If you’re a salaried worker, you might have access to a 401(k) or 403(b) account through your employer, and can set one up by contacting your human resources representative. Another option is to open a Roth IRA account, which is managed separately from your employer. There’s a contribution limit of $6,000 per year, but retirement savings can grow fast thanks to compound interest

Bottom Line

There’s no chance that the federal or local governments in the U.S. would introduce a wildly unpopular tax on working at home. But there is a higher chance that federal income taxes might be raised, at least for some income brackets, as deficits rise. 

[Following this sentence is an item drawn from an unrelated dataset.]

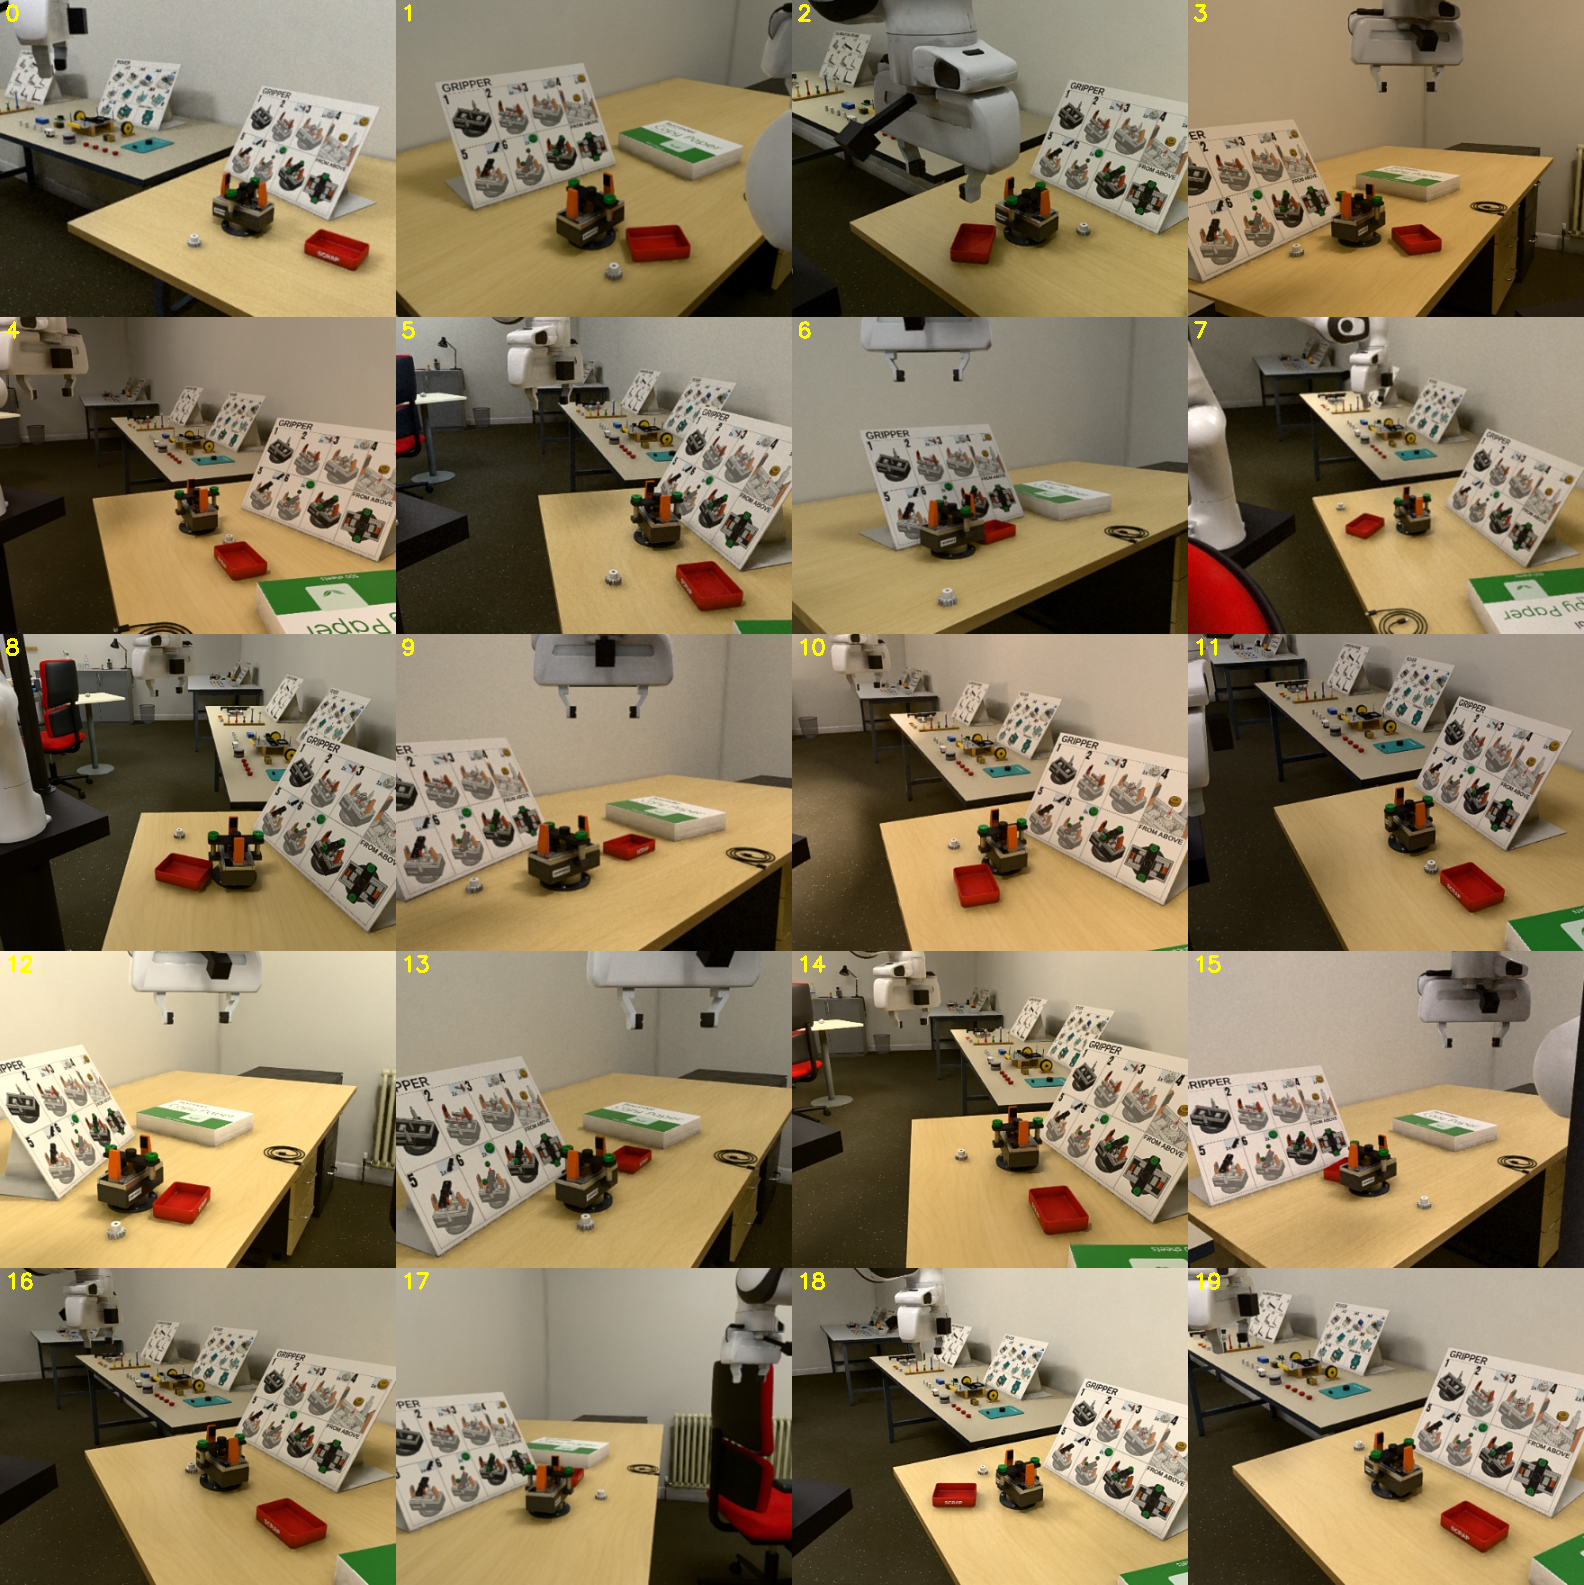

That’s what Jill Schlesinger, a business analyst for CBS News and host of the “Jill on Money” podcast, told NextAdvisor recently, adding that people should take advantage of today’s relatively low taxes to save more for retirement. Schlesinger likes Roth IRAs, but whatever your chosen form of saving, now is the time to stick to it — if you are able to. 

And that applies whether you are going into an actual workplace, or one of the 40 million Americans who are working at home during the pandemic.